DEV Community: Sander Rodenhuis

Delegating control with an advanced multi-tenant setup in Kubernetes

Sander Rodenhuis — Tue, 01 Mar 2022 12:16:35 +0000

Introduction

Kubernetes is still a relatively new technology but is being adopted at high speed. But be aware that Kubernetes is only a general-purpose cluster operating system kernel and requires additional applications and configuration to safely run and manage your containerized business applications. Also, Kubernetes is not the holy grail for everything. If you're just running a couple of containers, then Kubernetes might not be the ideal go-to technology because of the risk of underutilization. This makes sharing a K8s cluster with multiple teams an interesting option.

But allowing multiple tenants on a shared cluster comes with challenges. For instance, how do you make sure the tenants can work independently of each other without interfering with one another? Now, this would not be that hard to implement. But it becomes a little more complicated if you would like these tenants to also be able to share generic platform applications and allow one tenant more control compared to another. Delegating control within the whole stack requires a lot of integration and custom engineering.

In this article, I’ll explain how delegation of control can be easily implemented using the Otomi open source project.

What is delegation of control?

From a management perspective, the best definition of delegation is when an administrator gives a user or group of users the responsibility and authority to complete specific tasks. In IT, delegated administration or delegation of control is about the decentralization of role-based access control. In Kubernetes, this model scales poorly because access control can only be done on the API level using Kubernetes RBAC. Allowing one tenant more access then another tenant can result in a very complex configuration. And RBAC on the application level is implemented per application.

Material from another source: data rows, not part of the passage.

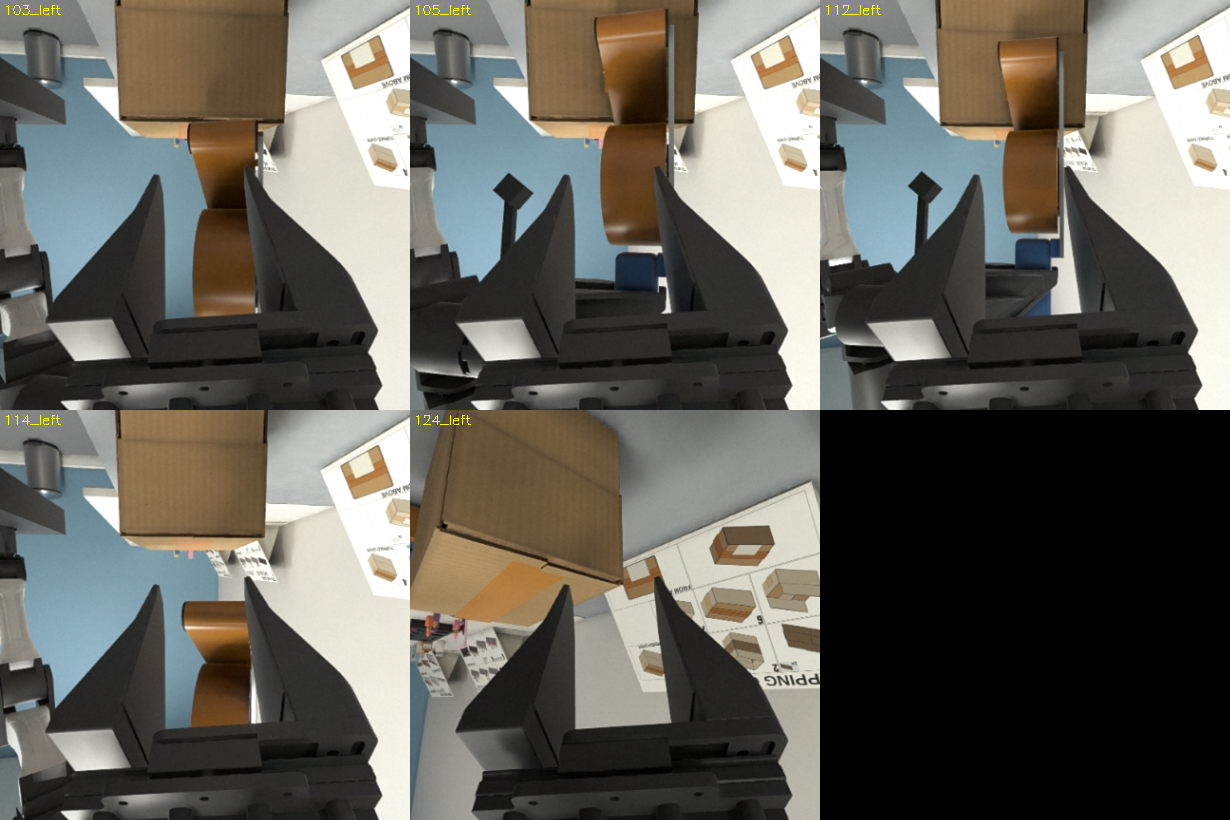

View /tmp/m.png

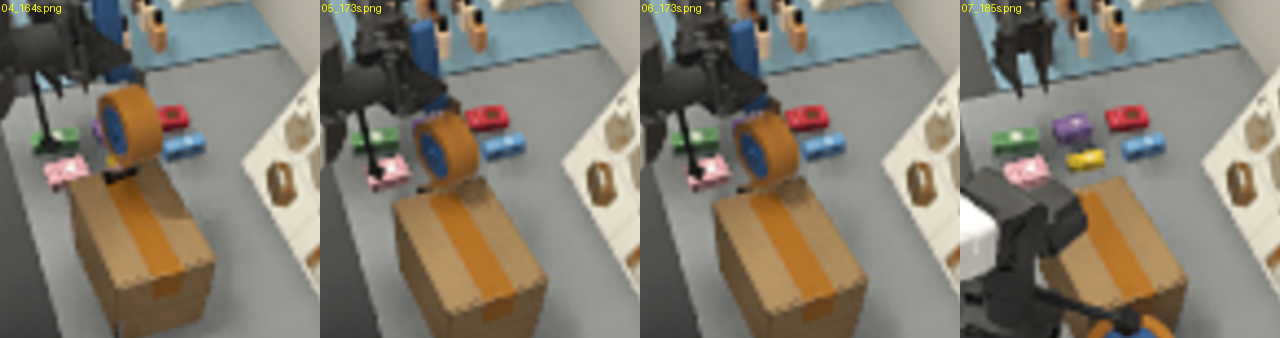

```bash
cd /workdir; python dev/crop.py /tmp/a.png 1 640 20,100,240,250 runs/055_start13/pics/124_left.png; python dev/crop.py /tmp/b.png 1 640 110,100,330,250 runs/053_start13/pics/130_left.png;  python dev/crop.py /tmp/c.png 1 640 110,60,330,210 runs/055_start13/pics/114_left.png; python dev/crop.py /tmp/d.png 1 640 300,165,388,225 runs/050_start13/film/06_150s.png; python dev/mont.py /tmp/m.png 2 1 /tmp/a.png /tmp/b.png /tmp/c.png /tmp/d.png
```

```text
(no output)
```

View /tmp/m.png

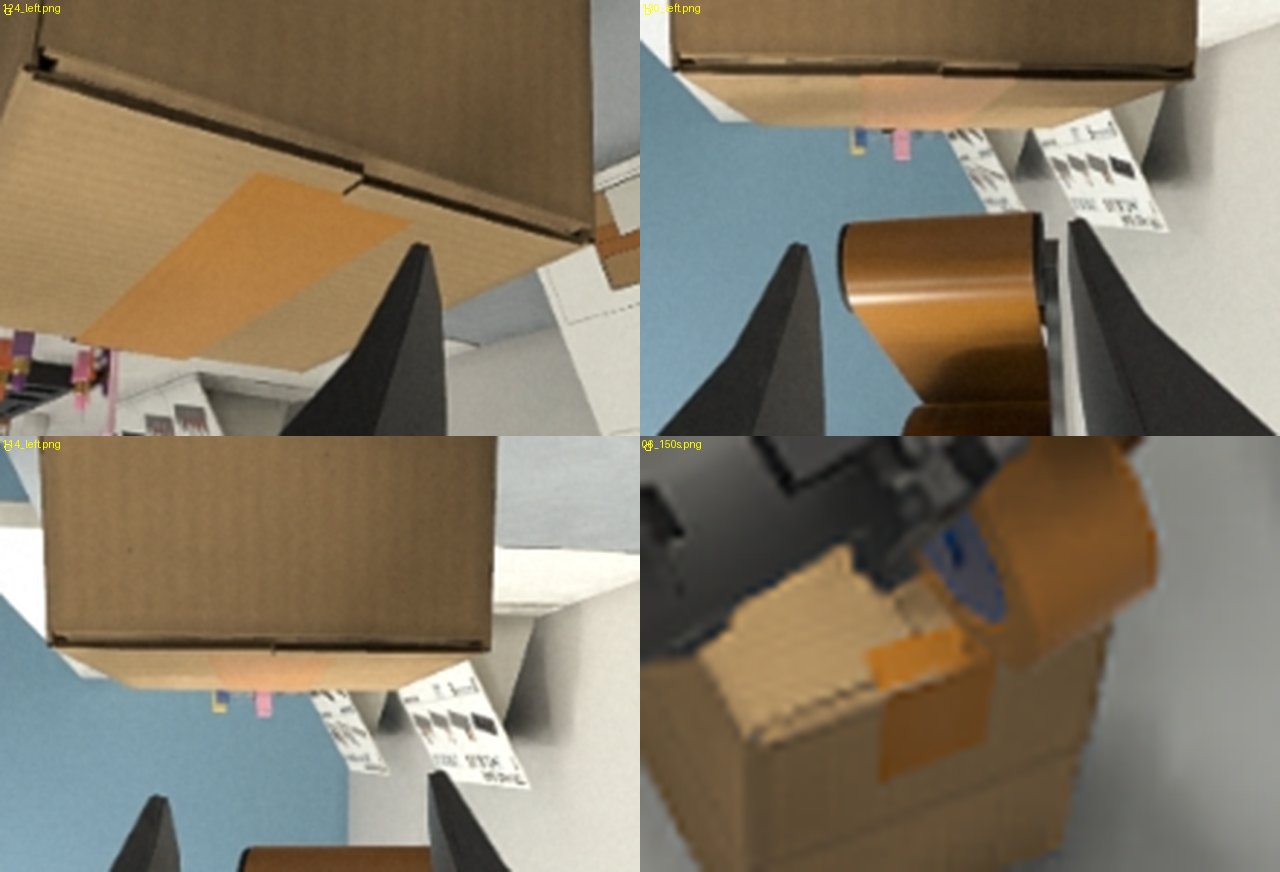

As a result, operation teams become burdened with lots of tasks. These - mainly not automated - tasks can incur high latency times or result in poor security practices.

Suppose you would like to:

Enforce specific resource quota to team A and offer team B the ability to adjust the configured resource quota
Allow team B to be able to configure network policies while the network policies of team A can only be implemented by the admin
Allow access to a team (tenant) on the platform based on an LDAP group membership and allow team B to change the group mapping, while the group mapping of team A can only be changed by the admin
Allow access to shared Kubernetes apps like HashiCorp Vault and/or Harbor per team/tenant

How much time would you think it takes to support this?

What is Otomi?

Otomi is a Kubernetes applications configuration & automation platform for Kubernetes and can be installed in one run on a Kubernetes cluster in Azure, AWS, or GCP. Otomi consists of a suite of pre-configured and integrated Kubernetes apps, combined with self-service and automation. The teams feature in Otomi offers an advanced multi-tenancy setup, where teams (tenants) get access to a web UI with self-service tasks and shared applications. Administrators can create teams and delegate control (configure what a team is allowed to do and access).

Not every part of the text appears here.